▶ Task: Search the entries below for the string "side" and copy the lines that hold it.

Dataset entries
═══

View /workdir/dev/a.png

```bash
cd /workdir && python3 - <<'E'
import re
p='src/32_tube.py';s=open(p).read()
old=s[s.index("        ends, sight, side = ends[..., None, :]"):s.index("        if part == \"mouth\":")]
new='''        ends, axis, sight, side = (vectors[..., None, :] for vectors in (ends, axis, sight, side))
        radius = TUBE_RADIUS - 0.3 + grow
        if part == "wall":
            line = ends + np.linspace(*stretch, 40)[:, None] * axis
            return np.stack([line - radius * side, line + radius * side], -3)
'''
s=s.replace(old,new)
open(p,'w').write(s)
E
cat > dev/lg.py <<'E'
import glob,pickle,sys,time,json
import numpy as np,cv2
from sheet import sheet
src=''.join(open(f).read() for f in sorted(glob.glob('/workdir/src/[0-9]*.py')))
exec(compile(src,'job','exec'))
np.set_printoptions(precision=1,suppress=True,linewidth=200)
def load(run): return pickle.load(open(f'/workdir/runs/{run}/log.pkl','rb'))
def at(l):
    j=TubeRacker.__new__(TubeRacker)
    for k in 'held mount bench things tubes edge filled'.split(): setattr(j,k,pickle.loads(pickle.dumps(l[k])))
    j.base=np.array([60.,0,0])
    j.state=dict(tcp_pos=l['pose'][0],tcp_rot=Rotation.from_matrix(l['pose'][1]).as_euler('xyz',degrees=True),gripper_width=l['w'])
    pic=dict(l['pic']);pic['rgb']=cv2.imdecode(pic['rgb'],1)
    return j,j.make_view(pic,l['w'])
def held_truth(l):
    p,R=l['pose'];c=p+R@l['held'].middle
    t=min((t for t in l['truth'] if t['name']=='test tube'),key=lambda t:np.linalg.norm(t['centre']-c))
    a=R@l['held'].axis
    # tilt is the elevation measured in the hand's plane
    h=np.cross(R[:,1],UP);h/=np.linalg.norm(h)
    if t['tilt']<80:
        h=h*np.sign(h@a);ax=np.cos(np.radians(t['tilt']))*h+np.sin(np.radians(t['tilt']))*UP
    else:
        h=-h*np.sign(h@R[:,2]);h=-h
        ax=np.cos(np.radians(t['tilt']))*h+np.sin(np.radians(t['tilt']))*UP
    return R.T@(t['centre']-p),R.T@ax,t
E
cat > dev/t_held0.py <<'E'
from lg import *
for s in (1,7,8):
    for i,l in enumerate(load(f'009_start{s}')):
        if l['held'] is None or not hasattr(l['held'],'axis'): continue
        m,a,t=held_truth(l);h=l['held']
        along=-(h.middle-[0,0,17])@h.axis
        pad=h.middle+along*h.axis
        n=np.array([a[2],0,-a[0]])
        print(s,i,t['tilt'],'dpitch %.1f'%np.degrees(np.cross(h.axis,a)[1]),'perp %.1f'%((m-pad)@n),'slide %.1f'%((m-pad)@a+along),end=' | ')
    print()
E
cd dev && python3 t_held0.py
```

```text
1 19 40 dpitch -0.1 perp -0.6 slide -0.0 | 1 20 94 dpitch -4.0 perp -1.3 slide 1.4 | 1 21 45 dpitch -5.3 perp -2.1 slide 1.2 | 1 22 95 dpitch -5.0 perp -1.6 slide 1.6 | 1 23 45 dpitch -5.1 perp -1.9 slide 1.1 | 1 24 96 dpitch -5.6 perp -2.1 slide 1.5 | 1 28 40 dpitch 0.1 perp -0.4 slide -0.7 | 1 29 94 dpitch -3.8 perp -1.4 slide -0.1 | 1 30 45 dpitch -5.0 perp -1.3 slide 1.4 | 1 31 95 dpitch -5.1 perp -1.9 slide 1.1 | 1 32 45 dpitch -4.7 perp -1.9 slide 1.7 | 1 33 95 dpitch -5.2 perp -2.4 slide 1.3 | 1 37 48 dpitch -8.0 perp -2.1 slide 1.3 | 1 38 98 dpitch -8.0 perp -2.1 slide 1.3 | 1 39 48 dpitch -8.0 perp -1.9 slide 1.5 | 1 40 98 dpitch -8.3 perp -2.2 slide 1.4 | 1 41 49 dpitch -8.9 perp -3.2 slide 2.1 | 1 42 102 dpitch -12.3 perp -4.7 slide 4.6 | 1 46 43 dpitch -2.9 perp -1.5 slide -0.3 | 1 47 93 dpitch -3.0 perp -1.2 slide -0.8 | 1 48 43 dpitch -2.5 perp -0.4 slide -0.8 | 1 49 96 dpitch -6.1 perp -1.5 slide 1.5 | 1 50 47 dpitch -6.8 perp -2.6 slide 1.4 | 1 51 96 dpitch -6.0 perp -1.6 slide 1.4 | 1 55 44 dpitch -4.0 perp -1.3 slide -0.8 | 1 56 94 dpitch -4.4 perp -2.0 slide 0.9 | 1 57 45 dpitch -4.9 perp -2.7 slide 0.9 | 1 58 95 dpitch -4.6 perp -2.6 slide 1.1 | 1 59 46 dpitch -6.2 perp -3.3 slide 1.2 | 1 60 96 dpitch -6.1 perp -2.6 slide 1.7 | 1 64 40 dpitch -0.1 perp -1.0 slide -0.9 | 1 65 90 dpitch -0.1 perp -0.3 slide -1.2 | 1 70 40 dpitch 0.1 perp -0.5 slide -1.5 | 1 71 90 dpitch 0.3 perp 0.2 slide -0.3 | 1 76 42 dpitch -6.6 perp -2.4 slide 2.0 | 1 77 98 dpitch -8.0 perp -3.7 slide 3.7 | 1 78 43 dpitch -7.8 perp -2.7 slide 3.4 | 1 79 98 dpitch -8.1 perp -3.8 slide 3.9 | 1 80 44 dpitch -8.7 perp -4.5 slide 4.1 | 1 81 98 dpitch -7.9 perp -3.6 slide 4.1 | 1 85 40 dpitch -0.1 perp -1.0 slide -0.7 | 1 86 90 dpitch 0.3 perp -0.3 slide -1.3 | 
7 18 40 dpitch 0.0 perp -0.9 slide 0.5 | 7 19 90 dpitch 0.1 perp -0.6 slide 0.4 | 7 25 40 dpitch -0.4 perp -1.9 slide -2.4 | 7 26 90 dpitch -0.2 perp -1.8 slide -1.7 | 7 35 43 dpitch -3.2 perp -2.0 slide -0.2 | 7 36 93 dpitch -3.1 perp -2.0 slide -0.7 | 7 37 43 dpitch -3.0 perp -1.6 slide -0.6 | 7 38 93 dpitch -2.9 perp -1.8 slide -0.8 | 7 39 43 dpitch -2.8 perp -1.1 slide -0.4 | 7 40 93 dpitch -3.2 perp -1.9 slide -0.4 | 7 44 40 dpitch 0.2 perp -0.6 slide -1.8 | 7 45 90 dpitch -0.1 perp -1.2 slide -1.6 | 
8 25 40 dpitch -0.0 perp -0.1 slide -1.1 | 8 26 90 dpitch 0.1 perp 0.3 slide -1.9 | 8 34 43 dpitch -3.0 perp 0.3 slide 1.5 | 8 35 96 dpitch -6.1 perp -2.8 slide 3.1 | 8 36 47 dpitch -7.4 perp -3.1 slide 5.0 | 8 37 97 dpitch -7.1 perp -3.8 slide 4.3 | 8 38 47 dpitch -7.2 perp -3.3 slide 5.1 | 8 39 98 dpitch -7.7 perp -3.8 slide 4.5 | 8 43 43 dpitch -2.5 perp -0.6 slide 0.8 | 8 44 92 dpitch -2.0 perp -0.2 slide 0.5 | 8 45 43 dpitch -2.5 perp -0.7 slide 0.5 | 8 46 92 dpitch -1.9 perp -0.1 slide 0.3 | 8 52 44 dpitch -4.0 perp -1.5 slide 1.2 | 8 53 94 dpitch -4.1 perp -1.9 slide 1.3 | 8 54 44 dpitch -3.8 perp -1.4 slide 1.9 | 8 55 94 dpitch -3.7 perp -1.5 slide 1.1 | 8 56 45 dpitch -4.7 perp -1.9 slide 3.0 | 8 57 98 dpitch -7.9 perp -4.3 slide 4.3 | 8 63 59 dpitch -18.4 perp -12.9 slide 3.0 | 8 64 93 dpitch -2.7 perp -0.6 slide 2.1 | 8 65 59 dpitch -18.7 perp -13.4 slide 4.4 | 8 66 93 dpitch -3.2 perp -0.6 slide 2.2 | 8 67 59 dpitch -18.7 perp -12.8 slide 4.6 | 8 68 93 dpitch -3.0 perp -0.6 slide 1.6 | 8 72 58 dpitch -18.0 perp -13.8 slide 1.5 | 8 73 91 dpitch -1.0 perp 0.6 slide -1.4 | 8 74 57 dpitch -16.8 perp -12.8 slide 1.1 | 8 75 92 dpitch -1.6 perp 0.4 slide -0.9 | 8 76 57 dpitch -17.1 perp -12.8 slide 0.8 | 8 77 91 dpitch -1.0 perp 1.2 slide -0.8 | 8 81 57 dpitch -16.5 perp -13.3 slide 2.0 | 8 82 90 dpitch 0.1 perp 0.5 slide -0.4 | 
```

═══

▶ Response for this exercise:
old=s[s.index("        ends, sight, side = ends[..., None, :]"):s.index("        if part == \"mouth\":")]
new='''        ends, axis, sight, side = (vectors[..., None, :] for vectors in (ends, axis, sight, side))
            return np.stack([line - radius * side, line + radius * side], -3)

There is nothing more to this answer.